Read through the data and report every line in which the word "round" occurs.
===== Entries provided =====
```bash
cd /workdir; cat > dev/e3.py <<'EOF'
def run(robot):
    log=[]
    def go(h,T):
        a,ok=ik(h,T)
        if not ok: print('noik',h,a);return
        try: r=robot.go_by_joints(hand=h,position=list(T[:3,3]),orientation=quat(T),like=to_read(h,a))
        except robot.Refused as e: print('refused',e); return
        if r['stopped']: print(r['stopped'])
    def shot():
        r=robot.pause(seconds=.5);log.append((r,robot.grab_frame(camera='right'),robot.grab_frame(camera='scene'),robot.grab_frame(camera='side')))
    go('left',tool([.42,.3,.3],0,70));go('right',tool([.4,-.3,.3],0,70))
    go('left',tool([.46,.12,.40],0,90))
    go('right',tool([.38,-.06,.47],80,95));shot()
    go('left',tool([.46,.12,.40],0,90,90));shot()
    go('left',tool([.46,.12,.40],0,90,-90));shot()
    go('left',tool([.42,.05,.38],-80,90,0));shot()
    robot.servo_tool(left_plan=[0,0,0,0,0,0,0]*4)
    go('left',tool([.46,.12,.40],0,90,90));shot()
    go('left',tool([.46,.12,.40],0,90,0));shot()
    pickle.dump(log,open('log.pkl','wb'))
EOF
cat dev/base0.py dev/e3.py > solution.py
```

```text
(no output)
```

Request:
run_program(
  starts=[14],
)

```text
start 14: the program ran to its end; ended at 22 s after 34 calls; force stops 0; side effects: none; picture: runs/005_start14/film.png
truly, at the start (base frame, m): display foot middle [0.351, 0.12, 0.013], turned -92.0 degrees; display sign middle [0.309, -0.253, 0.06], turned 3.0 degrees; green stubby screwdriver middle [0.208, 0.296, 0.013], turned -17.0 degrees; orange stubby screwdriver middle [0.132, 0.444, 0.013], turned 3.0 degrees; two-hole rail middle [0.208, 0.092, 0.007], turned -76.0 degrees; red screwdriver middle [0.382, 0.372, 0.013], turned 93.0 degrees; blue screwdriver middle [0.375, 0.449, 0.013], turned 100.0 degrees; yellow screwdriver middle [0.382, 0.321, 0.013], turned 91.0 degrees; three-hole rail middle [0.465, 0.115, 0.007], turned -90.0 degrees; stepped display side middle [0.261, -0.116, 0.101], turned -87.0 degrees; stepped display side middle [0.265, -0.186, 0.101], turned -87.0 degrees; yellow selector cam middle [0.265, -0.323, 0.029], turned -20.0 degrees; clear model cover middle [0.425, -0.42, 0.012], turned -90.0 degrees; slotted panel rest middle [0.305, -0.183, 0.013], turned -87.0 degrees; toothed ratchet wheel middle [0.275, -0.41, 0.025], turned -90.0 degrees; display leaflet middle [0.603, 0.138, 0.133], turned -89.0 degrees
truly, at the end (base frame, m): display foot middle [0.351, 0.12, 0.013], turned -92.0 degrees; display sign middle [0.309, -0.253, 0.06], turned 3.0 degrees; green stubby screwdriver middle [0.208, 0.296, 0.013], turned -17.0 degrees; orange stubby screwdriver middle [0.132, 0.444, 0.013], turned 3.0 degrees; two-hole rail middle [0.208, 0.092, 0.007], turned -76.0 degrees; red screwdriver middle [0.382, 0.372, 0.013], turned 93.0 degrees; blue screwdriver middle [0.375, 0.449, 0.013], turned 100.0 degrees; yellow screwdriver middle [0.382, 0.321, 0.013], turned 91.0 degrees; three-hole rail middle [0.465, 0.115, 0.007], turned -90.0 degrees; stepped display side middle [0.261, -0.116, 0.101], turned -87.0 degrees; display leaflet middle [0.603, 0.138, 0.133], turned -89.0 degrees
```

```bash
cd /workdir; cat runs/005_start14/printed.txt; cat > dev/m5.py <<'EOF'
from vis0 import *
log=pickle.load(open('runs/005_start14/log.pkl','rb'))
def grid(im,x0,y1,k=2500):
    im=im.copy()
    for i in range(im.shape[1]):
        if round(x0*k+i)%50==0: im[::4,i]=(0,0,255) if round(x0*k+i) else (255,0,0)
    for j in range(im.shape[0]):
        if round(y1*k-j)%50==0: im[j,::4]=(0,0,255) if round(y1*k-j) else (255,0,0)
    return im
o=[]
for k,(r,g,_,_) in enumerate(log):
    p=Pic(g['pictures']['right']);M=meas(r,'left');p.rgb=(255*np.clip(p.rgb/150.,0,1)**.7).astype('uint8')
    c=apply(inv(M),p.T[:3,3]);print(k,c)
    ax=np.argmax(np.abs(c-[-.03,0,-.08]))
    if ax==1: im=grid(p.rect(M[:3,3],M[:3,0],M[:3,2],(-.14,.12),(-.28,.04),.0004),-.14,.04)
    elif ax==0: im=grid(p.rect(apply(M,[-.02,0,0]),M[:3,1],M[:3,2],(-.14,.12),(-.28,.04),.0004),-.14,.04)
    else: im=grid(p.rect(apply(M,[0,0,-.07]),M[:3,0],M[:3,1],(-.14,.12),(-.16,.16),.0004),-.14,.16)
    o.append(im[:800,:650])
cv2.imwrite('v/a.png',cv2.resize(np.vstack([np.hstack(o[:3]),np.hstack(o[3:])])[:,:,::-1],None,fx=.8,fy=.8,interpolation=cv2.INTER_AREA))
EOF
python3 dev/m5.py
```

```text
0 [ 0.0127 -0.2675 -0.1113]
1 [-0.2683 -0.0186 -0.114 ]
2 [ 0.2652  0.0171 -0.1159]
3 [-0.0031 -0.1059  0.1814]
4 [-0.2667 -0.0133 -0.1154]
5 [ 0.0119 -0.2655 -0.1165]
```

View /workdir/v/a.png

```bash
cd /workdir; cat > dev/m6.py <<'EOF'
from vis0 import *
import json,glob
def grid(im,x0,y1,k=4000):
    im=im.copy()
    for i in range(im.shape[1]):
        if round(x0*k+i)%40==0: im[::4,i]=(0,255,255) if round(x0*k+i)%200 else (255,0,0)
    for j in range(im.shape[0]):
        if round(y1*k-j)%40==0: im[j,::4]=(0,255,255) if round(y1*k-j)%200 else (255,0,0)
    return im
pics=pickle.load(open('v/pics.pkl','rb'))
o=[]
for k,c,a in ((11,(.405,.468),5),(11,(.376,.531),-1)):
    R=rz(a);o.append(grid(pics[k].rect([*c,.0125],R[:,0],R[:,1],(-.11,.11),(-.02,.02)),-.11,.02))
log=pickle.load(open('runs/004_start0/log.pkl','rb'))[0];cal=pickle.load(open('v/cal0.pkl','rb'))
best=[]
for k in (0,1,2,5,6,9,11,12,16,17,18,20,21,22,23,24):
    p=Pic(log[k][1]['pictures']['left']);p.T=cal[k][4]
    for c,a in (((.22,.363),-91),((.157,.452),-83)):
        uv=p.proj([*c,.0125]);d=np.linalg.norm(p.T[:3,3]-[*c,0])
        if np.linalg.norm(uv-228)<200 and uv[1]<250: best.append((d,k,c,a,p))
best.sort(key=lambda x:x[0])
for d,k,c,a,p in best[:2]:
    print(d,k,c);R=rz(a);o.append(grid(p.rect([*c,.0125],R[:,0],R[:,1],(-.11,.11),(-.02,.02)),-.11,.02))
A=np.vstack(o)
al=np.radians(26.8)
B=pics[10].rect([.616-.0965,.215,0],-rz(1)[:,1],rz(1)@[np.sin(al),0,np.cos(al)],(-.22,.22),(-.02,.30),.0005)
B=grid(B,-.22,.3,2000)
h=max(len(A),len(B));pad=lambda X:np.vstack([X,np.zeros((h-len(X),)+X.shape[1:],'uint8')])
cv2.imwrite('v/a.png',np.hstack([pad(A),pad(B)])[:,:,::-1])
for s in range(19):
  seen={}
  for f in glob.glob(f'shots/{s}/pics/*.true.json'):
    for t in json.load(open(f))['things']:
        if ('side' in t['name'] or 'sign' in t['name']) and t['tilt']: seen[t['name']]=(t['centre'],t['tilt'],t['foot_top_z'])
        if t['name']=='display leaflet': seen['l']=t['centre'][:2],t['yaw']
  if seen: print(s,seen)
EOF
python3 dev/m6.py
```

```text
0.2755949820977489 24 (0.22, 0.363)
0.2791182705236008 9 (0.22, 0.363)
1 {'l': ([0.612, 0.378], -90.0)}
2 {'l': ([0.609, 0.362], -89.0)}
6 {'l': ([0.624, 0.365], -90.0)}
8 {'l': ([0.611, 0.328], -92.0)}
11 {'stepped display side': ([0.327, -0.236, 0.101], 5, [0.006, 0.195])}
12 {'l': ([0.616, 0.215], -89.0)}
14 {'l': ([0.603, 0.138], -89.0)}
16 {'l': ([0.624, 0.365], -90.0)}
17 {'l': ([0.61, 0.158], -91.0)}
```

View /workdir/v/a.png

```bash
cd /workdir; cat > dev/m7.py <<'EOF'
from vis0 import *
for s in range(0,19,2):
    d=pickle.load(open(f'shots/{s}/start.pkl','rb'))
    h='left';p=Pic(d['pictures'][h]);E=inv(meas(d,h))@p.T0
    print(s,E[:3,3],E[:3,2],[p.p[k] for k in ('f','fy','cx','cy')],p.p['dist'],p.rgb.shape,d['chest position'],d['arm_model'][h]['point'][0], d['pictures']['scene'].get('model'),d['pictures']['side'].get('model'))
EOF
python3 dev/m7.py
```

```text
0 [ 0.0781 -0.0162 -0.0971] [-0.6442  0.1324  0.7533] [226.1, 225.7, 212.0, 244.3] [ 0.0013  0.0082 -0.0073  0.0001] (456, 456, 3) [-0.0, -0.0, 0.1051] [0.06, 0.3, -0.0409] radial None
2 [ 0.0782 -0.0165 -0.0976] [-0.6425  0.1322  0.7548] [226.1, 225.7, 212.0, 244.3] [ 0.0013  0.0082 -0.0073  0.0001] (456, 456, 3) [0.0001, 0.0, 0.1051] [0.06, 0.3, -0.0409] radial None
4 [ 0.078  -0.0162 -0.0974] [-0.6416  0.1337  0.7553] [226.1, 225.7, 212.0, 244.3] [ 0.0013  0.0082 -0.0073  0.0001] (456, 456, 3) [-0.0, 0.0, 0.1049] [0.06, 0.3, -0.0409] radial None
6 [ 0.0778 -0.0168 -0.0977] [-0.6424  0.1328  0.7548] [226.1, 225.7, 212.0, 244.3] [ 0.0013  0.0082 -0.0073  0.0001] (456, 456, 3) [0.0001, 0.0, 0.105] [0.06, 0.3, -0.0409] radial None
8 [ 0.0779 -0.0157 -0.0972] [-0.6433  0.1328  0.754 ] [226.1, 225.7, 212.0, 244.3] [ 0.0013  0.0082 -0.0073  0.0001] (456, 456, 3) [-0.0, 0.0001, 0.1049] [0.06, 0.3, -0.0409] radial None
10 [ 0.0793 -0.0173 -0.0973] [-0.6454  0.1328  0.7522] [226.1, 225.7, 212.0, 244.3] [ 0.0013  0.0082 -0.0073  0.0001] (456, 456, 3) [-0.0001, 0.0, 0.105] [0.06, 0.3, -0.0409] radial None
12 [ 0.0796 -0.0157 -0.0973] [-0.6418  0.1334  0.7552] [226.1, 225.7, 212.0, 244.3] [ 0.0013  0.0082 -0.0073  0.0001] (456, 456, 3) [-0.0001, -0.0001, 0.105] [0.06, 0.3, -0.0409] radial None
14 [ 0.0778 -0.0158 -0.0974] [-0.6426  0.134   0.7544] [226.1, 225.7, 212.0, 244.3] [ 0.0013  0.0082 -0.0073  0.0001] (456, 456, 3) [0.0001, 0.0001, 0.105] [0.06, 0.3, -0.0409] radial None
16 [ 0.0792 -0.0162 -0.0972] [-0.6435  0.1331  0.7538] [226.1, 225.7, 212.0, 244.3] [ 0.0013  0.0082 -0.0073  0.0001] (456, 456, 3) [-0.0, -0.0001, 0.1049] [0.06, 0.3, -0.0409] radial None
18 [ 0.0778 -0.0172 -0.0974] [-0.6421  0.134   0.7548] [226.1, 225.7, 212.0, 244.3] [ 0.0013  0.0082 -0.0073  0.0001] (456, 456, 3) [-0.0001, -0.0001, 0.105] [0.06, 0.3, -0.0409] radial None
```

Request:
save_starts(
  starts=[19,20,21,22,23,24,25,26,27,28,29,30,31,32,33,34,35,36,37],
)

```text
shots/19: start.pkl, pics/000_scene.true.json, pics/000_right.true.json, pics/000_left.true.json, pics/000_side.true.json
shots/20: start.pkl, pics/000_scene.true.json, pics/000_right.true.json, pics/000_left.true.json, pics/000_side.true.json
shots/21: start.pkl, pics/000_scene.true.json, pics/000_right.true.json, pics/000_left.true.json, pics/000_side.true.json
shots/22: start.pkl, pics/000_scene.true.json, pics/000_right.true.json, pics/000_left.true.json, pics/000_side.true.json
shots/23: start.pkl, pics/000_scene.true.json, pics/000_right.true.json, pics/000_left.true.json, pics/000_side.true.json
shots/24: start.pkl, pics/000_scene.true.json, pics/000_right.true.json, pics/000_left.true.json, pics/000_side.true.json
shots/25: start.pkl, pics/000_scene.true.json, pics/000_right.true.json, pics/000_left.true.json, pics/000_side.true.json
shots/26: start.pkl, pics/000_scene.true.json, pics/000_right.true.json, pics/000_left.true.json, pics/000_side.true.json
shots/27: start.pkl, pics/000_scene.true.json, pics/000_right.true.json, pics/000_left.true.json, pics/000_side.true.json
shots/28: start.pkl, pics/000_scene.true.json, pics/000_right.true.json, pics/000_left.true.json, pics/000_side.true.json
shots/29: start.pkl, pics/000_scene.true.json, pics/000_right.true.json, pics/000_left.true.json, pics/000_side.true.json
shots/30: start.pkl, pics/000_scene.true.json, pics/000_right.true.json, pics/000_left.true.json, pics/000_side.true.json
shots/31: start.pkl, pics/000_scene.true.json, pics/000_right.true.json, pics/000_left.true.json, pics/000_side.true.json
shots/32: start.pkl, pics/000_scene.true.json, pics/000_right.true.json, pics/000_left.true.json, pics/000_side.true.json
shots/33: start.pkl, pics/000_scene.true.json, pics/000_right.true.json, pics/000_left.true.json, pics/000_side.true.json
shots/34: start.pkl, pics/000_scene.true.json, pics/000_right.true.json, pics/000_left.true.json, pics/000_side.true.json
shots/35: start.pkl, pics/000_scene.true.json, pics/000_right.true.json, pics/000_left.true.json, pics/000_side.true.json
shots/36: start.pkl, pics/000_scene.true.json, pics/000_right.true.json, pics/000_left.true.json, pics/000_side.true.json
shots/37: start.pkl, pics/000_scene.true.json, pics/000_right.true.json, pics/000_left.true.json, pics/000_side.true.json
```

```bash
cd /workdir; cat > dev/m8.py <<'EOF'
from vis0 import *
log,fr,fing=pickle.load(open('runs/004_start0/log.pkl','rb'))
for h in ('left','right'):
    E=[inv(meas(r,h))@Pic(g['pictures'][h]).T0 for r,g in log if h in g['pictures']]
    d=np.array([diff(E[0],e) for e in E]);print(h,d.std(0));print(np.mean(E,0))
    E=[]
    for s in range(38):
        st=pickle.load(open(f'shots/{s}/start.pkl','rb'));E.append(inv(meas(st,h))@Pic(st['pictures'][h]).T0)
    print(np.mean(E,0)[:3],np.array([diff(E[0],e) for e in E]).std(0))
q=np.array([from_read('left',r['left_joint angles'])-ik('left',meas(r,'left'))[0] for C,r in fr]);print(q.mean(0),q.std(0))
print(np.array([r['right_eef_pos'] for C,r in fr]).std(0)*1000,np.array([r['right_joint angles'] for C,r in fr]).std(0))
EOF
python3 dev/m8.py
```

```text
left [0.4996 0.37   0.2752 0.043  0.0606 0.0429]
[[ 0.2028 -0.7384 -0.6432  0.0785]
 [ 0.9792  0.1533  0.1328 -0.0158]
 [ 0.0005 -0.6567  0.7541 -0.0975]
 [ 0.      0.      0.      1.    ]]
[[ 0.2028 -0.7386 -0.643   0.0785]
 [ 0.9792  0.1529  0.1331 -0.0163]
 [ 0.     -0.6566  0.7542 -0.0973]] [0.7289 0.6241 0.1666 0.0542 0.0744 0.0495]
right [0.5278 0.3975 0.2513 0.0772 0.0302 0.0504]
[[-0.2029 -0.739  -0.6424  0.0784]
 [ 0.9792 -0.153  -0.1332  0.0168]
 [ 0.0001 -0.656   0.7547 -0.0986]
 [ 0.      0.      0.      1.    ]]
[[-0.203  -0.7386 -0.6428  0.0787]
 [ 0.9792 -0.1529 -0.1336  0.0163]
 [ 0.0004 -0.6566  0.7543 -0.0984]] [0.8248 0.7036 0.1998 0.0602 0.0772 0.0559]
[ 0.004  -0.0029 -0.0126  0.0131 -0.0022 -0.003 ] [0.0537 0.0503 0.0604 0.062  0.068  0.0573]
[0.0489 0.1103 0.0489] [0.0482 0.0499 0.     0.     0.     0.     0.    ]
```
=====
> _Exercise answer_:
        if round(x0*k+i)%50==0: im[::4,i]=(0,0,255) if round(x0*k+i) else (255,0,0)
        if round(y1*k-j)%50==0: im[j,::4]=(0,0,255) if round(y1*k-j) else (255,0,0)
        if round(x0*k+i)%40==0: im[::4,i]=(0,255,255) if round(x0*k+i)%200 else (255,0,0)
        if round(y1*k-j)%40==0: im[j,::4]=(0,255,255) if round(y1*k-j)%200 else (255,0,0)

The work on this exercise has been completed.